Band inhaled, stepping forward, and deployed a trombone with which he let out a harsh, brassy note. It got everyone’s attention, and after stowing his trombone he spoke out in a loud voice.
“Bardon, sir. Now you’ve laid eyes on the kids, you know they’re safe an’ sound. If they’re safer here, in the company of a giant spider, than with their kinfolk in Martira, that don’t exactly reflect well on the town guard. If there
is a monster beneath the castle chowin’ down on children, that’s bad enough, but if it’s your own boys feedin’ it? Hoo boy.” Morris raised his voice to interrupt, but Band cut him off. “I ain’t done yet! I know it’s a serious accusation, but sometimes the truth is stranger than fiction. You let us do all the hard work of findin’ your ‘wee ones’--I say, how about y’all get off your asses and check under the keep for yourselves.”
Bardon’s expression was grave. “And leave the children here?”
“It’s your castle, ain’t it?” Band countered. “How long can it take?”
Morris let out some incredulous laughter. “This is ridiculous. There’s nothin’ under there, just old cisterns and sewers.”
“If you’re so sure, perhaps you should show Bardon as much yourself,” Heismay interjected.
The guard captain stared at Morris, who averted his gaze, then regarded Band’s crew. “You’re right about one thing, at least. We have failed in our duty as Martira’s protectors. In light of these accusations, I intend to launch an investigation of the keep. But…we cannae leave the children here. It’s unconscionable. They need their parents. Not a cold, dark cave.” He narrowed his eyes. “Do you intend to stop us?”
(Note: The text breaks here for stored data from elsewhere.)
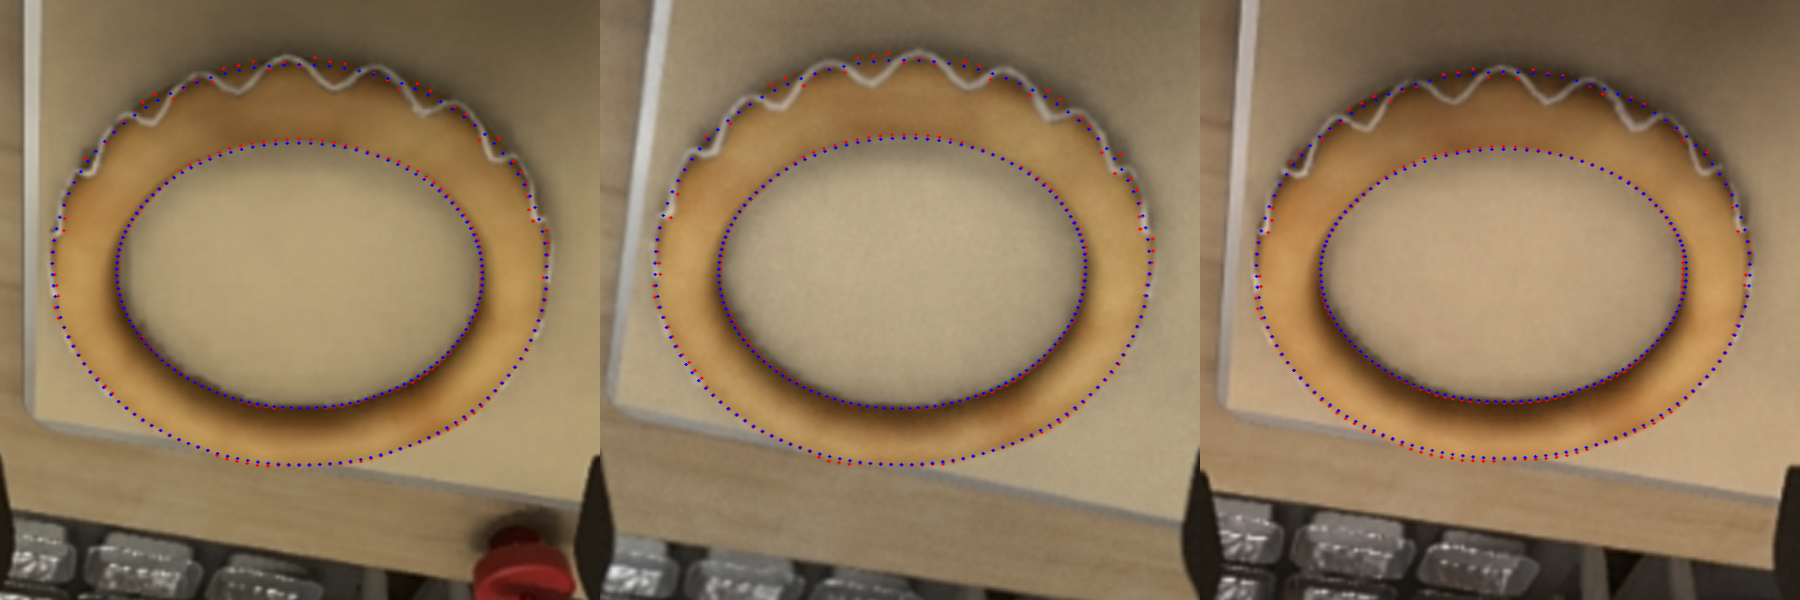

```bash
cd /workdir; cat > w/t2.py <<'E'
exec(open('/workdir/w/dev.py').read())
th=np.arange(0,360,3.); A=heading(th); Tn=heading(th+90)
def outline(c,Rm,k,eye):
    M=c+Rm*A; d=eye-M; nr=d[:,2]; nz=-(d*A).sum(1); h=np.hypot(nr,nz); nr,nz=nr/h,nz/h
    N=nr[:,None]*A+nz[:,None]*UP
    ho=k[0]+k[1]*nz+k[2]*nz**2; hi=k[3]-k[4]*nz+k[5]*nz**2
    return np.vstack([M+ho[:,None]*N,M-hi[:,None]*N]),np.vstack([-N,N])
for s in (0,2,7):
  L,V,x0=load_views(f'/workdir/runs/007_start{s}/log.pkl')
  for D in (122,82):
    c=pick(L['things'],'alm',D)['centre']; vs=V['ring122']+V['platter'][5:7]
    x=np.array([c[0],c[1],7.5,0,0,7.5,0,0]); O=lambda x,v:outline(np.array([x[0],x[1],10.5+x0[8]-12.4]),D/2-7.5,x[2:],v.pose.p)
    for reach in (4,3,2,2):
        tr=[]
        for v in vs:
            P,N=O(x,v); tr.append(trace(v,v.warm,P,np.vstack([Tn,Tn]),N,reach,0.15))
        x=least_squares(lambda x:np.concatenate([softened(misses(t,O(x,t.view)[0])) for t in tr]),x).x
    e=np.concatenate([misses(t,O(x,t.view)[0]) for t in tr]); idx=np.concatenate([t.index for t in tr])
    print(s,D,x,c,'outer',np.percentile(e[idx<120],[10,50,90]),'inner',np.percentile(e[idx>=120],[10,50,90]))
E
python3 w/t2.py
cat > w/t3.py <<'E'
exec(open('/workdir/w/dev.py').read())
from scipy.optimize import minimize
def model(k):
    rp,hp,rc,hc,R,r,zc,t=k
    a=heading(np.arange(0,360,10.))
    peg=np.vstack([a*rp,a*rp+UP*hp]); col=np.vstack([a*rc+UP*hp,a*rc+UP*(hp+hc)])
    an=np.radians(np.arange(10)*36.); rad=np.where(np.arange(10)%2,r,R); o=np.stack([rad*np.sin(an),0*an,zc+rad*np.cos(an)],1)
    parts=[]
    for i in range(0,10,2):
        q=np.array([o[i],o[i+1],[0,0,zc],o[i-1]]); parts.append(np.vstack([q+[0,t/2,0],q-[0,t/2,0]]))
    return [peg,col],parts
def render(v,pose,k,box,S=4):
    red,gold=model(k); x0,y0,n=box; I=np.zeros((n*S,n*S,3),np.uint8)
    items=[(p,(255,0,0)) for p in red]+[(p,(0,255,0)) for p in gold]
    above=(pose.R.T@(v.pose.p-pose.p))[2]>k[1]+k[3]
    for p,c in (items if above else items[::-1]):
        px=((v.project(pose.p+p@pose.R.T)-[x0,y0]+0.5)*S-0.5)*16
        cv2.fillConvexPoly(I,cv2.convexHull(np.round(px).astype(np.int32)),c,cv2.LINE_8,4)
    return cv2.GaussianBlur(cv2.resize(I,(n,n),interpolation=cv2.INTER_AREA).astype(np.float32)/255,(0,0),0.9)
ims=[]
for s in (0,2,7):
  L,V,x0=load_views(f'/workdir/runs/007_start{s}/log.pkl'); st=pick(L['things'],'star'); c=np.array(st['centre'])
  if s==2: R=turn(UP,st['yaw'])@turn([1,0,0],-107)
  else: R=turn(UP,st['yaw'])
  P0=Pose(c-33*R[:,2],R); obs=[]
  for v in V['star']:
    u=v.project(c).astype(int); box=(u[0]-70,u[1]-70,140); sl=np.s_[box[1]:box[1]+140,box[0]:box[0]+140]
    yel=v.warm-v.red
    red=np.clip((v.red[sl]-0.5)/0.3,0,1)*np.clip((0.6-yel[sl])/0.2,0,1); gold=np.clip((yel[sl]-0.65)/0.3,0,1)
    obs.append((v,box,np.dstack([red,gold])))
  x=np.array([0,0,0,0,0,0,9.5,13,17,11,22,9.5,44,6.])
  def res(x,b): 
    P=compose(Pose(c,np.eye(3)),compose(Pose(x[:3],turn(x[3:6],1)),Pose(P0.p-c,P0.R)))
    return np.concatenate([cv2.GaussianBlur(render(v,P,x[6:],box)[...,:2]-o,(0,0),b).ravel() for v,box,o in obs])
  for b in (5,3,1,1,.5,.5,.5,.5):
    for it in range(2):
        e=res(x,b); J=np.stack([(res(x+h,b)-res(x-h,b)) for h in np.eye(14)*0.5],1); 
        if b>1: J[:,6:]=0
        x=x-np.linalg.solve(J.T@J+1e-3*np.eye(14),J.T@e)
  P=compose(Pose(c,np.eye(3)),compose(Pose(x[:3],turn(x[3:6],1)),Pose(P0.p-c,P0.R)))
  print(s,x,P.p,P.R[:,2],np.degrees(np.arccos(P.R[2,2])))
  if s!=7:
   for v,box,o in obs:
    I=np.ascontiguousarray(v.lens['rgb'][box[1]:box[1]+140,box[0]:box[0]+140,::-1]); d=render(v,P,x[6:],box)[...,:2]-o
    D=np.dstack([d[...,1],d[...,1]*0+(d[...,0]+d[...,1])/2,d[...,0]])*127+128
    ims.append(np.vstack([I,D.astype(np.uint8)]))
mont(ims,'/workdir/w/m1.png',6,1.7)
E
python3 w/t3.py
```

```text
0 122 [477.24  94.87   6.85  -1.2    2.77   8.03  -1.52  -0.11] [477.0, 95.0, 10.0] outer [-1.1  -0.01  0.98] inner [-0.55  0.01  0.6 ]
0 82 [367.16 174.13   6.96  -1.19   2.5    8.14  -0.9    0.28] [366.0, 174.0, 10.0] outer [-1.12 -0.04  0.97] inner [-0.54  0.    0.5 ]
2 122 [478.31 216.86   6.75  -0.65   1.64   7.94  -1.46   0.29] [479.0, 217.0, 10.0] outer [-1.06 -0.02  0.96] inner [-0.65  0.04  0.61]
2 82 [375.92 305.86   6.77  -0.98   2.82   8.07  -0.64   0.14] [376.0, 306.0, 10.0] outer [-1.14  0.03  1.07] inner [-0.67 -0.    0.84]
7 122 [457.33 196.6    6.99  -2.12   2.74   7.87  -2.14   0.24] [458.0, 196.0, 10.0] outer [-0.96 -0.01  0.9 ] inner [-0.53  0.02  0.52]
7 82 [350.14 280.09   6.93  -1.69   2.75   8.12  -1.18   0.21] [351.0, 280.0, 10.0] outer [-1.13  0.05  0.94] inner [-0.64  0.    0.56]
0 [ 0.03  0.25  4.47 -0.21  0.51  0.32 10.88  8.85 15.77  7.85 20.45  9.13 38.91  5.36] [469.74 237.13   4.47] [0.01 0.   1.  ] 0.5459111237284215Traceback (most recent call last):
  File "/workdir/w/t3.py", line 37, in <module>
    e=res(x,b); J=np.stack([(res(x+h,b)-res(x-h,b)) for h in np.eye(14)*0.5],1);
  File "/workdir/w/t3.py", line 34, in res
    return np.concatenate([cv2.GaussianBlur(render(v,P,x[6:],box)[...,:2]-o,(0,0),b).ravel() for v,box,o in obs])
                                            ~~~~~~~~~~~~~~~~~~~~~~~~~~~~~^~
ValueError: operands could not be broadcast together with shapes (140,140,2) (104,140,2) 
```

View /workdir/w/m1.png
Around him, the guards exchanged looks, both amongst themselves and with Molly. Clearly, none relished the idea of fighting her. Heismay watched them, tense. Though his claws rested on the hilt of his blade, he didn’t want to fight, either. He knew as well as anyone that once you lifted a hand against lawmen, there was no going back.
Band breathed in through his teeth, then out the air out as a bilabial trill. After that latest claim from Morris, he strongly suspected the man, and after everything Molly had done -and not done- he found it hard to ascribe malicious intent to her. But what should he do? Amaterasu’s choice was clear, at least. It seemed like she smelled something on Morris and his buddies that set her off, maybe even the alleged monster. But did she know what she was getting into?
“Allow me, Mr. Band, Miss Molly,” Heismay piped up. The little, white-furred eugief stepped forward onto the precipice of the upper section of the cave, looking down at the lower section with the guards. “I am but a disgraceful hermit, with no reputation to lose. Tis why I stand here now. I ran from my past, seeking to bury my pain. Believing that I deserved the world’s scorn, I allowed myself to be their scapegoat. Yet…I cannot stomach it any longer. Low and loathsome though I am, I shall allow no harm to befall these children.” He unsheathed his blade, which glittered in the fickle light as he flourished it. “Any scoundrel who preys on innocent lives will see his sin repaid!”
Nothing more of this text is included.